Herald rating: * *
Forty years after he helped to create ska on Millie Small's My Boy Lollipop, the legendary guitarist is enjoying the highest profile of his long career.
His blend of reggae riddums and fluid jazz guitar (on previous albums, often with countryman/pianist Monty Alexander) hits that midpoint between inoffensive, classy background music for a dinner party, warm vibes for the backyard barbecue, and smart and inventive improvised pop-jazz.
This time he again pulls some seasoned Jamaican session musicians into the old Tuff Gong Studio and, as the album title suggests, evokes sunny days and balmy tropical nights.
Reminiscing here recalls the memorably cruisy theme to the classic 60s surf movie The Endless Summer. He reconfigures Delroy Wilson's rock-steady Dancing Mood into his style, and tracks with titles such as Surfside (mellow), Tender Moments and Dance All speak for themselves.
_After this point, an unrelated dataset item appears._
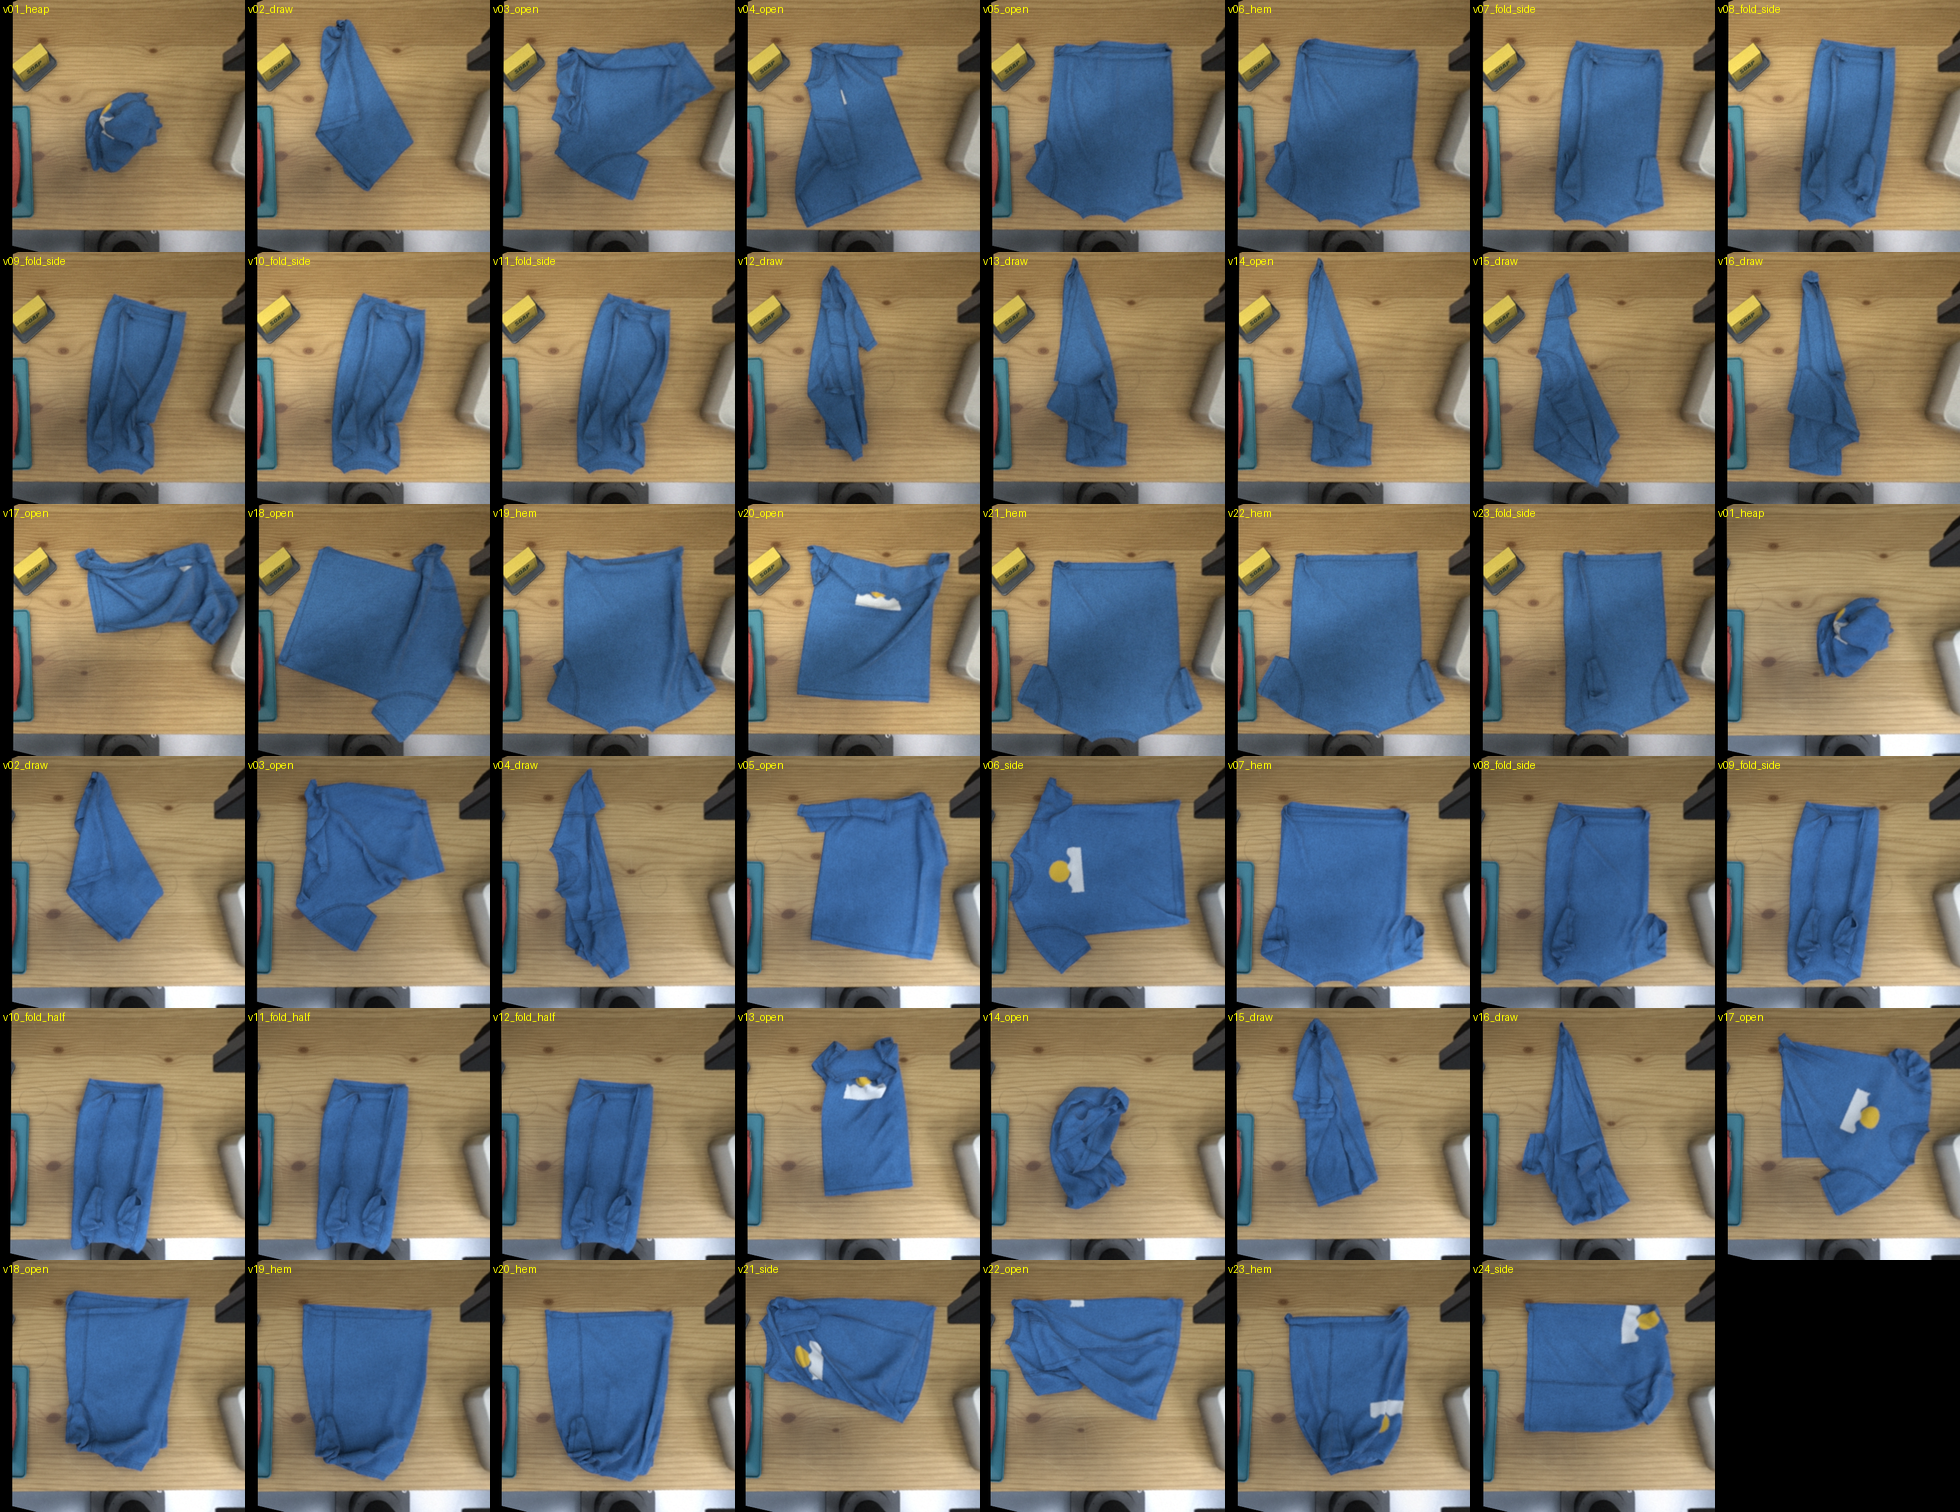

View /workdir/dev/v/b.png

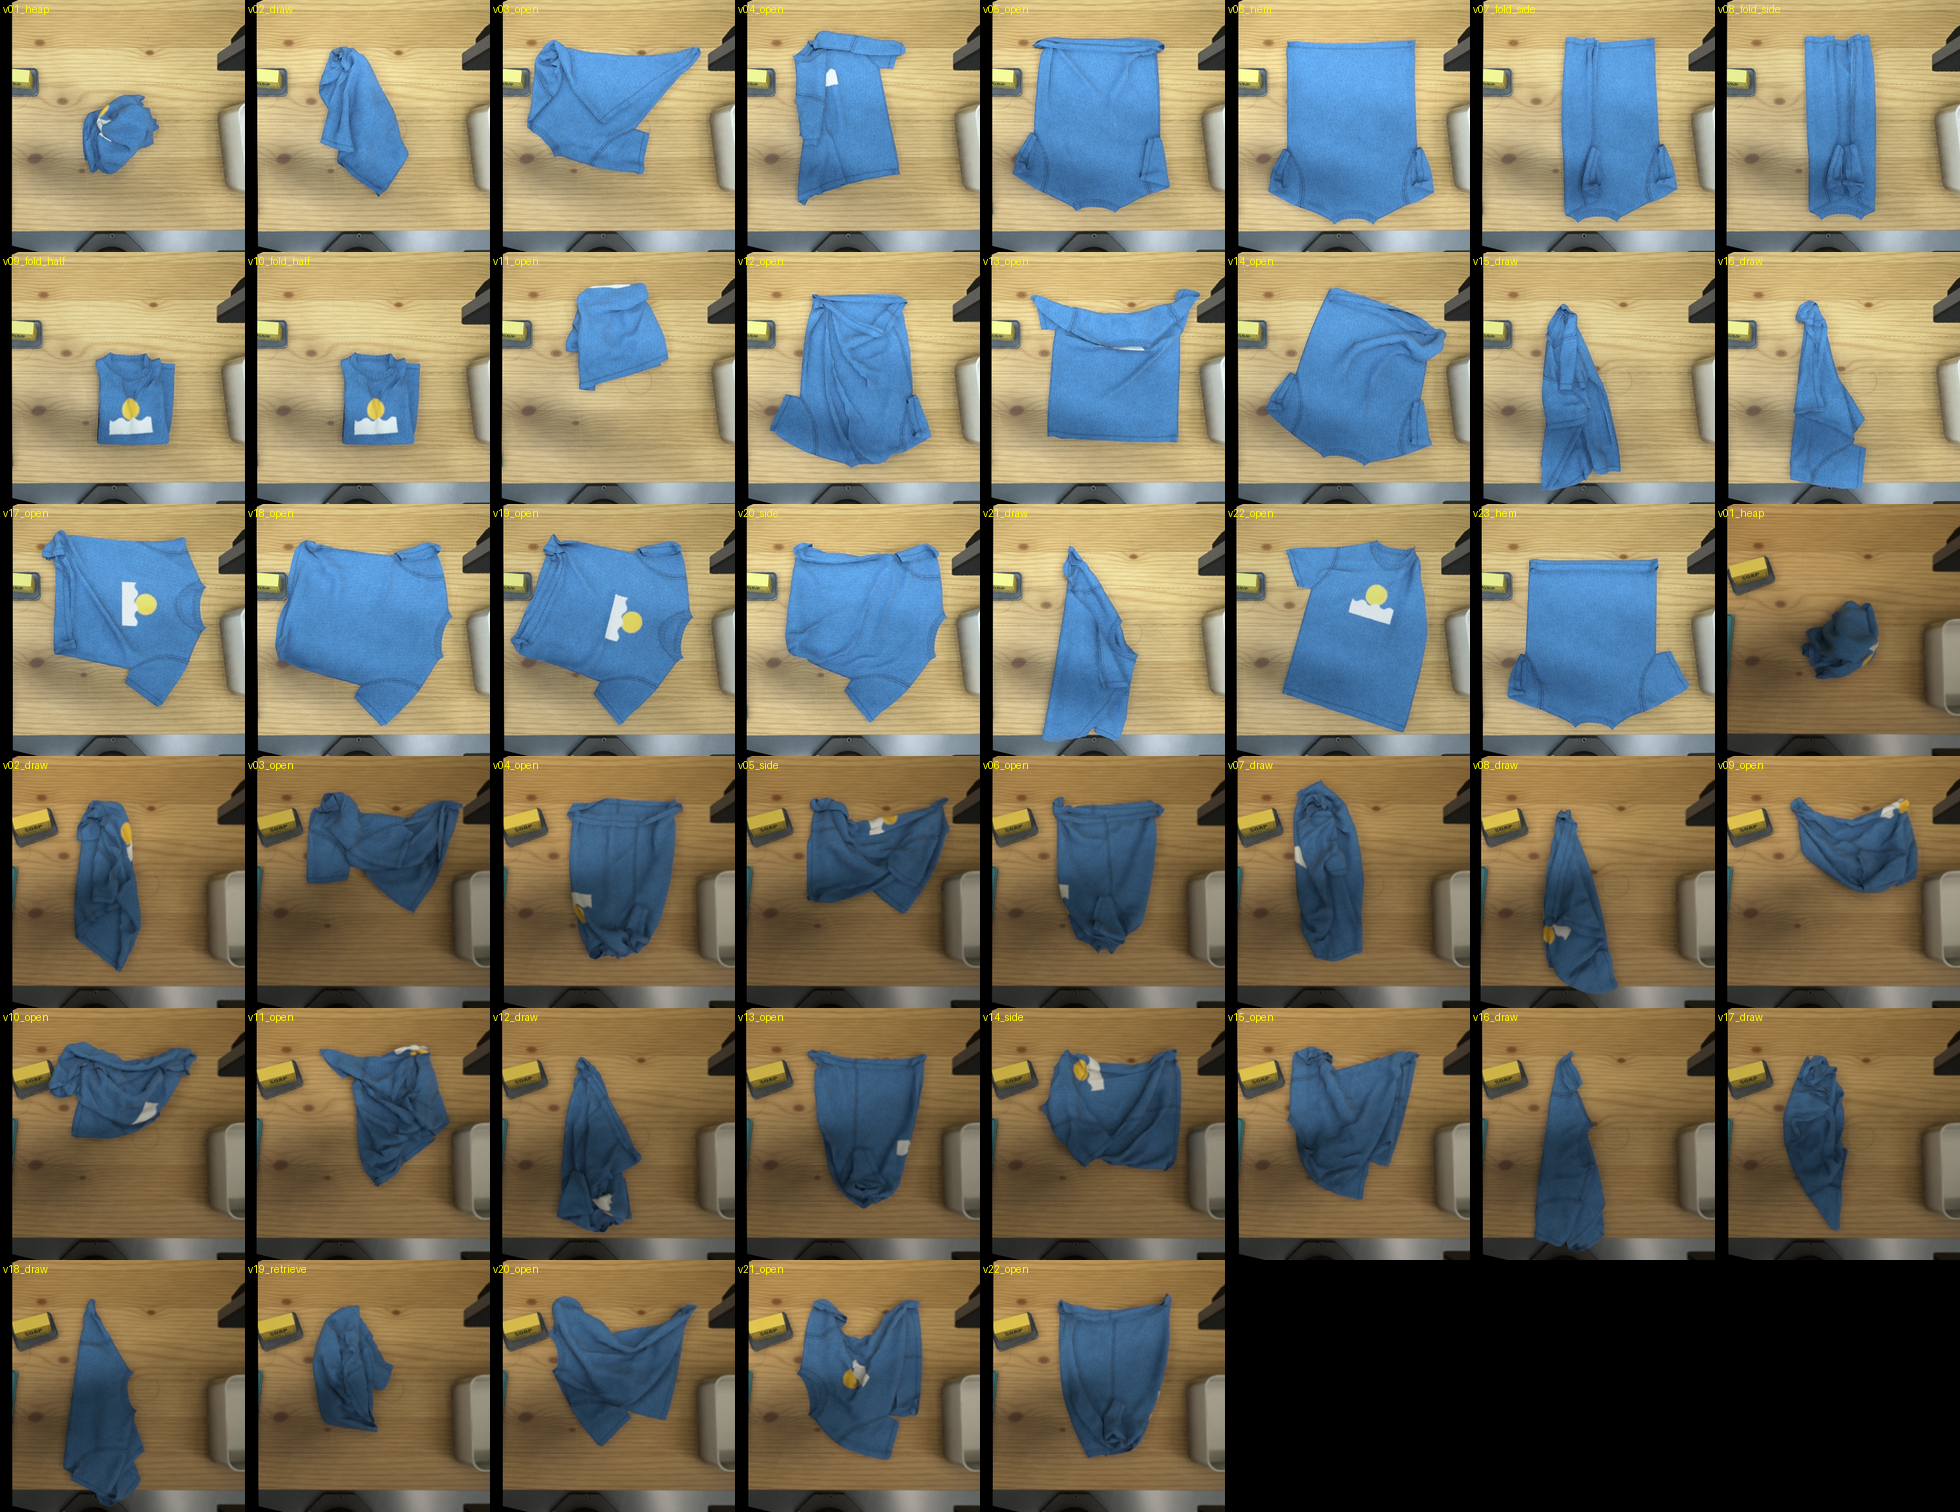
There is some terrific stuff - the oddly familiar original and finger-tricky One Chord Stylee - and the arrangements are horns tight and pointed, but too often it all slides together into a warm but unaffecting ambience. You lose interest in where the tunes might be going and you might well be thinking of polite 70s fusion and bores such as the Spirogyra.
Ranglin has made some essential albums, but this toothless pleasantry doesn't sound like one.